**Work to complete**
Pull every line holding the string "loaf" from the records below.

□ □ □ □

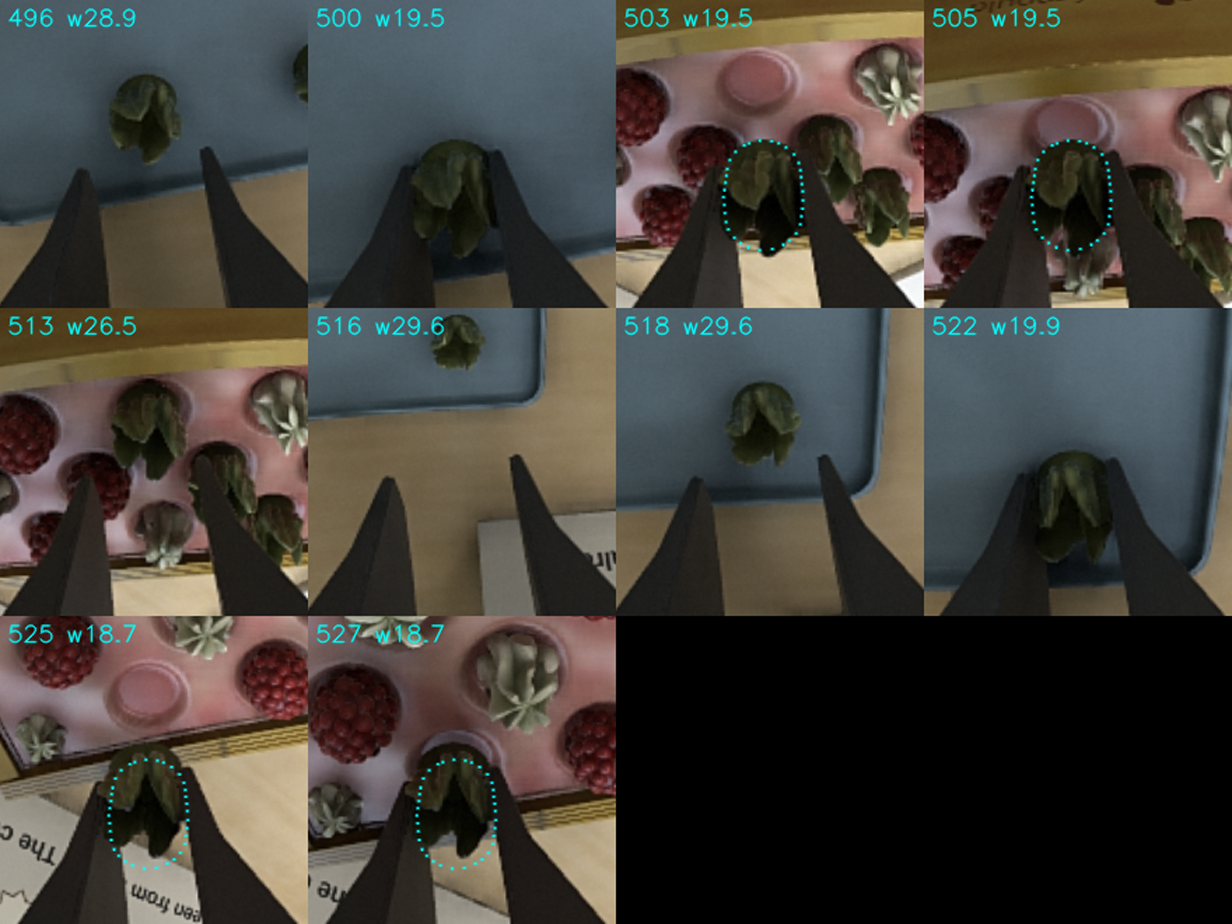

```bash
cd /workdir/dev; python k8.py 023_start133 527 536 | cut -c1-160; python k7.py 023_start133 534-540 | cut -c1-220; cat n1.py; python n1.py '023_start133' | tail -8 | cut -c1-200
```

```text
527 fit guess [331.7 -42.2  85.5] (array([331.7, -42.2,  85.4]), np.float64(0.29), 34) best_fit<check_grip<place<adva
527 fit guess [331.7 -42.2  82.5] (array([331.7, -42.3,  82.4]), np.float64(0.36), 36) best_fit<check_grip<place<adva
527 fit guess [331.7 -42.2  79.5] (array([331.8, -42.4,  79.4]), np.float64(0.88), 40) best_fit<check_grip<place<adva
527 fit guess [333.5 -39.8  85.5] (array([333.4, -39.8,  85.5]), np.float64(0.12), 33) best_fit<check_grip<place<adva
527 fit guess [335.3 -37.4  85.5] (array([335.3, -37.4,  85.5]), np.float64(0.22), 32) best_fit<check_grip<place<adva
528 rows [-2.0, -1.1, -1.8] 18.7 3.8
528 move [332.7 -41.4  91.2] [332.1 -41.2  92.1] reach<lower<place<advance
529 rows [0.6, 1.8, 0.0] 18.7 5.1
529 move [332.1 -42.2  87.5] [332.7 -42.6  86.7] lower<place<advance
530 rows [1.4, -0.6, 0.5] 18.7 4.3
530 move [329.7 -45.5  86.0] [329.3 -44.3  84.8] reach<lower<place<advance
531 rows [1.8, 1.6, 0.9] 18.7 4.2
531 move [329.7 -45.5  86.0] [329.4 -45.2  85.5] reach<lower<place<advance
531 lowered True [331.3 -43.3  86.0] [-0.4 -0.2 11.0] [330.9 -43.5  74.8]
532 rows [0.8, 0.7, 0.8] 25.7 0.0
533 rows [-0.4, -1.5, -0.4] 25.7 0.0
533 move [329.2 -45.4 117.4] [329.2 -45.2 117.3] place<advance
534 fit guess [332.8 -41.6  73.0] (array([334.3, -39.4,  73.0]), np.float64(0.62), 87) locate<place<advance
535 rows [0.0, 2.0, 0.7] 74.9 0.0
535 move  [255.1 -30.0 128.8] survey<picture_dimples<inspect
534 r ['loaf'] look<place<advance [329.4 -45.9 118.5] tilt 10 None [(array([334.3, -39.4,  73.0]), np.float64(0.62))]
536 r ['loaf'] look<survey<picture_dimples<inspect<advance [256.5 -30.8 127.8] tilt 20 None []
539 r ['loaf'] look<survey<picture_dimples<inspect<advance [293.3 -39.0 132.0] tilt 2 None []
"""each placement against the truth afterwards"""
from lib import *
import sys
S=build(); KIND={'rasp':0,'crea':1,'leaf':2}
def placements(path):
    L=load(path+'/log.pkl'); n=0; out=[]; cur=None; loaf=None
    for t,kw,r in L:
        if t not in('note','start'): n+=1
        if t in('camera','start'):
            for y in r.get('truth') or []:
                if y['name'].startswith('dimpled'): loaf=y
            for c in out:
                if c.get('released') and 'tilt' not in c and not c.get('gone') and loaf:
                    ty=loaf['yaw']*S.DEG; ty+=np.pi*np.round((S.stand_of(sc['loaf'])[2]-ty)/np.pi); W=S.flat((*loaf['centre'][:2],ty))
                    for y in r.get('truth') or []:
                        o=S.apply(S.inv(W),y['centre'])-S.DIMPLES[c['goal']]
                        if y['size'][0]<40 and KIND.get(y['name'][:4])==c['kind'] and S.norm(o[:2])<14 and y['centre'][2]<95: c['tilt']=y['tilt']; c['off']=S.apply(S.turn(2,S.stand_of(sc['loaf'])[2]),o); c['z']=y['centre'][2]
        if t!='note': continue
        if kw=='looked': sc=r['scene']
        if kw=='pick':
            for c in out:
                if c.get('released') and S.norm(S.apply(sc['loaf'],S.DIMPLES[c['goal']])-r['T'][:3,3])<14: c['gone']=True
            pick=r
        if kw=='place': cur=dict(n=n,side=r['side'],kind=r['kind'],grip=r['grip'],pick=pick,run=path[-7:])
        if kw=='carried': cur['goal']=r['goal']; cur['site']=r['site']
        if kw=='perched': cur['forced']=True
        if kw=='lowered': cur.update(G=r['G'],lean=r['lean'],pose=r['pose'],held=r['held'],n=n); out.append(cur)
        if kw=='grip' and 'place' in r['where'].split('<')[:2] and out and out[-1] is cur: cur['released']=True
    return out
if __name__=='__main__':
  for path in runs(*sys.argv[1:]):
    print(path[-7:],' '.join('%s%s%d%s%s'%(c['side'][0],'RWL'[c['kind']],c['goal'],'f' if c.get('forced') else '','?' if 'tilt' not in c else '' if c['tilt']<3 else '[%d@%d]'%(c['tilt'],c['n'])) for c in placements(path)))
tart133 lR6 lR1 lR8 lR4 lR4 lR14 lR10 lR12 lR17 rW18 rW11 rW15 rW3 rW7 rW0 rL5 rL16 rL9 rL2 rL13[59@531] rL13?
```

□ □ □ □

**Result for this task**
534 r ['loaf'] look<place<advance [329.4 -45.9 118.5] tilt 10 None [(array([334.3, -39.4,  73.0]), np.float64(0.62))]
536 r ['loaf'] look<survey<picture_dimples<inspect<advance [256.5 -30.8 127.8] tilt 20 None []
539 r ['loaf'] look<survey<picture_dimples<inspect<advance [293.3 -39.0 132.0] tilt 2 None []
    L=load(path+'/log.pkl'); n=0; out=[]; cur=None; loaf=None
                if y['name'].startswith('dimpled'): loaf=y
                if c.get('released') and 'tilt' not in c and not c.get('gone') and loaf:
                    ty=loaf['yaw']*S.DEG; ty+=np.pi*np.round((S.stand_of(sc['loaf'])[2]-ty)/np.pi); W=S.flat((*loaf['centre'][:2],ty))
                        if y['size'][0]<40 and KIND.get(y['name'][:4])==c['kind'] and S.norm(o[:2])<14 and y['centre'][2]<95: c['tilt']=y['tilt']; c['off']=S.apply(S.turn(2,S.stand_of(sc['loaf'])[2]),o); c['z']=y['centre'][2]
                if c.get('released') and S.norm(S.apply(sc['loaf'],S.DIMPLES[c['goal']])-r['T'][:3,3])<14: c['gone']=True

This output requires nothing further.